19 Février 2013 , Rédigé par Frédéric Delorca Publié dans #Le monde autour de nous

Quelques séries de questions que je me pose aujourd'hui et que je vous pose :

lh-copie-1.jpg- Vous êtes vous demandé déjà qui vivait à l'endroit où vous habitez il y a cent ans, quel était le paysage dehors à ce moment-là ? ce qu'on y faisait ? Les fous se prennent plus souvent pour des réincarnations de Napoléon ou d'un pharaon, pas de l'arrière grand père d'un voisin. Est-ce qu'on se soucie de l'histoire d'un lieu auquel on est étranger ? Dès lors est-il utile qu'un journal municipal de banlieue parle chaque mois de l'histoire d'une ville dont la moitié de la population vivait ailleurs dix ans plus tôt ? est-il légitime et utile que l'Agence nationale de la rénovation urbaine ait une ligne de crédit pour l'histoire des HLM ? Les gens ont-ils besoin de ça ? L'histoire locale est-elle un moyen de donner des lettres de noblesse au vécu ordinaire des gens ou juste une façon de combler l'insuffisance du "grand récit national" (sa crise, en quelque sorte) et de tous les autres grands récits ?

 

csto-copie-1.png-  Questions autour de ce mot d'un ami tantôt : "je lis actuellement un ouvrage d'Henri Chambre (jésuite) sur le marxisme en Union soviétique (sa thèse principale : le poids majeur de la superstructure et de l'idéologie dans un système issu d'une "philosophie" mettant l'accent sur l'infrastructure économique). C intéressant de voir les répercussions de la transposition du marxisme dans une société donnée : disparition de la propriété privée au profit du concept de propriété individuelle, disparition de toute référence directe à la morale dans le code pénal : la responsabilité y étant exclusivement légale et sociale (où le juste et le bien cèdent le pas devant le socialement utile ou néfaste)..."
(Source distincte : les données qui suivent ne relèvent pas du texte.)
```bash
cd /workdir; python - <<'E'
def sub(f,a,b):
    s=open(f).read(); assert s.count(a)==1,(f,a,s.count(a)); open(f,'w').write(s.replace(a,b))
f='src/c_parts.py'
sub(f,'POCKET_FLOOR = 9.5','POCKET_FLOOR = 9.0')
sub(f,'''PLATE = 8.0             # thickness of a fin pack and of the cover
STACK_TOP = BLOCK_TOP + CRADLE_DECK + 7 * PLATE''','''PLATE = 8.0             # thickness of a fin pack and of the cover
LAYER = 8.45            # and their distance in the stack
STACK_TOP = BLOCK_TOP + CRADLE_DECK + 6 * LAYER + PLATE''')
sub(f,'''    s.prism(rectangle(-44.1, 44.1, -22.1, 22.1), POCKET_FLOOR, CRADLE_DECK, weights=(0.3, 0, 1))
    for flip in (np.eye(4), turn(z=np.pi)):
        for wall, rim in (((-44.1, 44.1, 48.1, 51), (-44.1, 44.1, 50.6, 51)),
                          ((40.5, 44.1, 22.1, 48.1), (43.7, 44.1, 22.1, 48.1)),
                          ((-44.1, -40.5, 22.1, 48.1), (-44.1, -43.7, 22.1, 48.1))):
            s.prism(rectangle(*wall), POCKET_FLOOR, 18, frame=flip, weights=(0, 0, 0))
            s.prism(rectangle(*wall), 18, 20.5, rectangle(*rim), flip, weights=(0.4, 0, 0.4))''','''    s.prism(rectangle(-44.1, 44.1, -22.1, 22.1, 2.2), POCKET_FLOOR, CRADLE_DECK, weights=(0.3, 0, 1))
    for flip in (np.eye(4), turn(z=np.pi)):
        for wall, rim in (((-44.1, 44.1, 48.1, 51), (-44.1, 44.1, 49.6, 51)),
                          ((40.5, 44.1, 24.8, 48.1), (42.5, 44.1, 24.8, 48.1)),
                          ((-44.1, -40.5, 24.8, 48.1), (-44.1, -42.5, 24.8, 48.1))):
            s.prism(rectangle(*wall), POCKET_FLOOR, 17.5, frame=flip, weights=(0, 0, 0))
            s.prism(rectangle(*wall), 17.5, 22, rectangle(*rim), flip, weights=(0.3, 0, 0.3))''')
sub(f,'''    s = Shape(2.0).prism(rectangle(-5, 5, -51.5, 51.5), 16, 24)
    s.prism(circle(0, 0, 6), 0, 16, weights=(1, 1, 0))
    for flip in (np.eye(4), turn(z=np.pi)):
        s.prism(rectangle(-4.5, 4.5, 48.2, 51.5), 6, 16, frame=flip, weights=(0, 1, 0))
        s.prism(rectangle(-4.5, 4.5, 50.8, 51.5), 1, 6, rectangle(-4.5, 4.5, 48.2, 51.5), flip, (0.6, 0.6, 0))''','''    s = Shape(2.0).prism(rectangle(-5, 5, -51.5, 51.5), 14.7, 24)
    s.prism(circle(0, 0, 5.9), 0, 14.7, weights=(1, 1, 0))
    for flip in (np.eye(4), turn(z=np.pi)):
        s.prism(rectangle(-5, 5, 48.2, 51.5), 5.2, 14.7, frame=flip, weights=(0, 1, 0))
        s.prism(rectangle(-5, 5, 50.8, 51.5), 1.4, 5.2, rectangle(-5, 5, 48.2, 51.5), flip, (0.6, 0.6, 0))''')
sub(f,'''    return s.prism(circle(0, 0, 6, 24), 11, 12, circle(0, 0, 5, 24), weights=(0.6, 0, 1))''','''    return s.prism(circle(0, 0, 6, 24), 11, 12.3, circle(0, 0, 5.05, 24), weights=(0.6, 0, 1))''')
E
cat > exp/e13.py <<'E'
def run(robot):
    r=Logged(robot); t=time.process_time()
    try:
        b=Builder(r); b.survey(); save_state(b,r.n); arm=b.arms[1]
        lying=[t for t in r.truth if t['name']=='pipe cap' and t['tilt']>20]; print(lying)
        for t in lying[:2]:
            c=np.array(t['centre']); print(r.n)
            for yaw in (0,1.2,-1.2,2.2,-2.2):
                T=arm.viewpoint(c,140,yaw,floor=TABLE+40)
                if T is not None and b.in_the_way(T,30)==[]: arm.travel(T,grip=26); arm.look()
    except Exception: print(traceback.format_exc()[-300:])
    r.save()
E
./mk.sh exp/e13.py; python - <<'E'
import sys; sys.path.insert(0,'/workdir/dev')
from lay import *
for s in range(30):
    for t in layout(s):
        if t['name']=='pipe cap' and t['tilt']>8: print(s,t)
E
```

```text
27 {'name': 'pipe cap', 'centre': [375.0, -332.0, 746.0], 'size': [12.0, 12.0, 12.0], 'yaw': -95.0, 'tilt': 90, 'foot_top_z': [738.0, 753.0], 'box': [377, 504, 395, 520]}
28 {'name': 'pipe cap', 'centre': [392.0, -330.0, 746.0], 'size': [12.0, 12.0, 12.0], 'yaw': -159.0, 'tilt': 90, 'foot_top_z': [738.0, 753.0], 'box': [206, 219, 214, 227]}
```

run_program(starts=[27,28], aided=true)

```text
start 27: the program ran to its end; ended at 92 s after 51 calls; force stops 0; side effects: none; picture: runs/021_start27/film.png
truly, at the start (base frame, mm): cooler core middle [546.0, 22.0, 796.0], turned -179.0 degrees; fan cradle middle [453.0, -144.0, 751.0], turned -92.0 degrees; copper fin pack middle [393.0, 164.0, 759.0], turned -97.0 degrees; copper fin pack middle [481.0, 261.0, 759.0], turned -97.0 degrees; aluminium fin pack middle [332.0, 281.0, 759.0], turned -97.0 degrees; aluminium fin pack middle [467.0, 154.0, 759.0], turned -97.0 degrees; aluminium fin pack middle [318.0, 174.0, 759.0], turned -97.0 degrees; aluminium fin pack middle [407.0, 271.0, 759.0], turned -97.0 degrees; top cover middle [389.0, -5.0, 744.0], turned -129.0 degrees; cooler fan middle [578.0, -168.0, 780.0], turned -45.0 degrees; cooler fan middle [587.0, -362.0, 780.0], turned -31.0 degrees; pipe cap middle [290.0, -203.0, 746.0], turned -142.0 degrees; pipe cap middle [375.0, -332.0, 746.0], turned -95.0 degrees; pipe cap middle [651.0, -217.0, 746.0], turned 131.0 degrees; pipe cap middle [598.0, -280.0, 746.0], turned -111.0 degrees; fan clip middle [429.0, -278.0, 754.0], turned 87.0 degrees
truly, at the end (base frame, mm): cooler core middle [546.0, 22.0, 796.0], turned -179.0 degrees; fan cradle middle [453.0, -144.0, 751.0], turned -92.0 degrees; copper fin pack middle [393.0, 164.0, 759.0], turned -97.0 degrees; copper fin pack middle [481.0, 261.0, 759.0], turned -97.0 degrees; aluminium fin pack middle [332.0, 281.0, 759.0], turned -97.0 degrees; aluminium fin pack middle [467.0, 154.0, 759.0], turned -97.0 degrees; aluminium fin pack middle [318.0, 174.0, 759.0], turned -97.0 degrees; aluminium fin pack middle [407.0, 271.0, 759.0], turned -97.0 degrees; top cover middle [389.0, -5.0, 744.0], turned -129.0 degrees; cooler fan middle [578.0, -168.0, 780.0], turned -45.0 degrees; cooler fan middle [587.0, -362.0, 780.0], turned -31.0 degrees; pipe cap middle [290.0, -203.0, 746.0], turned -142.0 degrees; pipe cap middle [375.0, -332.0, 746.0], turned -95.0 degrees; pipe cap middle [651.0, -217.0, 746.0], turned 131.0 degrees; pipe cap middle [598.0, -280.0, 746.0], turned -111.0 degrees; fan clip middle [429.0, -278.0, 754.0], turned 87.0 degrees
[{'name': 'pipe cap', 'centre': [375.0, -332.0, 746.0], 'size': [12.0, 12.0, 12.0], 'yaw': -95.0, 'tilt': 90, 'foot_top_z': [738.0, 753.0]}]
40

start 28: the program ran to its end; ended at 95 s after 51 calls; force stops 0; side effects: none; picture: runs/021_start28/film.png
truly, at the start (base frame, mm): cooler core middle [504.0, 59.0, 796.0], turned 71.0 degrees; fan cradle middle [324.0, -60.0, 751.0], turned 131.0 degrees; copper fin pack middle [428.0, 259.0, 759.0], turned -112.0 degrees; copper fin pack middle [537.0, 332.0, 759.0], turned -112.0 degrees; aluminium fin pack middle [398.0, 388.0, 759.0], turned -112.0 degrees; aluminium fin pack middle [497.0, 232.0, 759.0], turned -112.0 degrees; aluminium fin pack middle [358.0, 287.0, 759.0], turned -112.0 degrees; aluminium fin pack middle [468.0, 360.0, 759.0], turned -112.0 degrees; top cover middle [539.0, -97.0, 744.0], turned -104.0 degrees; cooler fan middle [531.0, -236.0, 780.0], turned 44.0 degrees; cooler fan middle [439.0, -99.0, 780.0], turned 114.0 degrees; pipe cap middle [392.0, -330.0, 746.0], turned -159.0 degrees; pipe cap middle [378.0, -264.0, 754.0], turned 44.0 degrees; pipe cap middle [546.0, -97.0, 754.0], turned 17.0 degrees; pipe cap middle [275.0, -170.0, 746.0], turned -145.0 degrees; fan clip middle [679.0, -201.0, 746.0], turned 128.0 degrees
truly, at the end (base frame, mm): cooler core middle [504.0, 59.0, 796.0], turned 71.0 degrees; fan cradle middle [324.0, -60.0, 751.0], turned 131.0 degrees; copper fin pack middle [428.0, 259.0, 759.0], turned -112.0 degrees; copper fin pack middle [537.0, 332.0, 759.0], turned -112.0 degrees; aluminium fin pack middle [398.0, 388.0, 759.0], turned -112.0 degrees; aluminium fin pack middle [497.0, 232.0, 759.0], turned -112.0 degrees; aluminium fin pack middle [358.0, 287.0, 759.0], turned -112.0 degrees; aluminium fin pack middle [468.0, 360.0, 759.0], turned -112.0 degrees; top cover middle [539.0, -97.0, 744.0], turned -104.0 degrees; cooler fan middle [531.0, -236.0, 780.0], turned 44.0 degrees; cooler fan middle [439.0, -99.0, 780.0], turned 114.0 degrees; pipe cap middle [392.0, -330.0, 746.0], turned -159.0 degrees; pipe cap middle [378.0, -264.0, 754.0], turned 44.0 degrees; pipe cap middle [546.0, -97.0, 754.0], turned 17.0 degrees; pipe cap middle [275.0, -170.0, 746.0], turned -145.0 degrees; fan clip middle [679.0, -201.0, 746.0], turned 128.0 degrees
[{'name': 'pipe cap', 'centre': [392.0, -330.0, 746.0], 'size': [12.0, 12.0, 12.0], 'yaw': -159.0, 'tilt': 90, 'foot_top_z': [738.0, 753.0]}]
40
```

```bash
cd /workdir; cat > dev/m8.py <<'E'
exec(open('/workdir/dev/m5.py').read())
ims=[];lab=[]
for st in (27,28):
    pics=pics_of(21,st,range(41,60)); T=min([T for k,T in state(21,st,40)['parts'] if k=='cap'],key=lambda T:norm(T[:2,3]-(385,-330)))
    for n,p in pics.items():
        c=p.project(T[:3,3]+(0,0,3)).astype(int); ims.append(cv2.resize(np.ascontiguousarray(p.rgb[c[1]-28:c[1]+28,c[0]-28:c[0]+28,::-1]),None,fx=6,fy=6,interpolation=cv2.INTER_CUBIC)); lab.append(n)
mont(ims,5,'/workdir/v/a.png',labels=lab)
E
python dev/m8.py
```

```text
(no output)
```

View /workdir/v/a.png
L'argument selon lequel le soviétisme a aboli le sens moral des russes et les a rendus utilitaristes est très répandu chez les anticommunistes, et j'y ai remarqué un fond de vérité quand je suis alléeen russie. Mais il est toujours dur de savoir si les causalités sont politiques ou anthropologiques. A propos de la Russie, on peut aussi soutenir qu'un pays de serfs jusqu'en 1880, qui a connu tant de guerres (avec le phénomène des veuves qui élèvent leurs enfants seules dans le dépit et la nécessité) ne peut pas se forger de grandes morales familiales bien ancrées et bien transmises. Il faudrait comparer cela avec Cuba par exemple. En tout cas évidemment je conçois qu'on se demande (sans jamais pouvoir trouver de réponse claire) quelle part un système politique peut jouer dans la disparition d'une morale, directement,ou indirectement par les guerres civiles qu'il provoque (je pense notamment à la Chine, où là aussi l'utilitarisme est roi, d'où la nécessité de retourner parfois à de vieilles morales confucéennes plus désintéressées). Le moralisme assumé du républicanisme français, lui, limite peut-être le risque de la dérive utilitaire, mais le moralisme produit aussi de l'anti-moralisme réactionnel, source d'anomie. Et puis les réacs façon Bernanos diraient que le moralisme républicain est un moralisme au rabais parce qu'il valorise les combines plus que l'héroïsme, à la différence de la sainte monarchie traditionnelle. Y a-t-il une morale politique qui puisse vraiment le sortir de l'utilitarisme sans l'asservir à du pharisianisme ?

Au fait en parlant des réacs vous avez vu comme on essaie de nous vendre en ce moment l'idée d'un retour de la monarchie en Libye ?Les années 60 dans le monde arabe avec leur élan socialiste sont vraiment mortes. Cela dit je veux bien croire que les monarchies sont plus inoffensives aujourd'hui qu'hier parce qu'elles ne sont plus solidaires des féodalités locales (encore que, en Libye, cela tende à revenir). Mais bon, une monarchie vaut mieux qu'une dictature clanique qui surfait sur l'héritage de la rhétorique socialiste pour imposer un règne du n'importe quoi (la libéralisation arbitraire de l'économie sans les garde-fous de l'Etat de droit).

 

- Gérard Filoche, de l'aile gauche du PS, pleure sur la mort annoncée de l'inspection du travail sous la forme d'une réforme vendue à Sapin par le haut fonctionnaire social libéral directeur du travail qui était déjà en poste sous Sarkozy. Comment diffuser cette idée ? Autre nouvelle : Julian Assange croit échapper à l'encerclement londonien en se faisant élire député en Australie. N'est-ce pas tout de même un peu naïf ? Mais il est vrai que ce garçon n'a pas 10 000 cartes à jouer... ni la protection active de Correa (brillamment réélu en Equateur) ni les frappes dans le dos amicales mais inutiles de Mélenchon ne peuvent le sortir de sa sourcière...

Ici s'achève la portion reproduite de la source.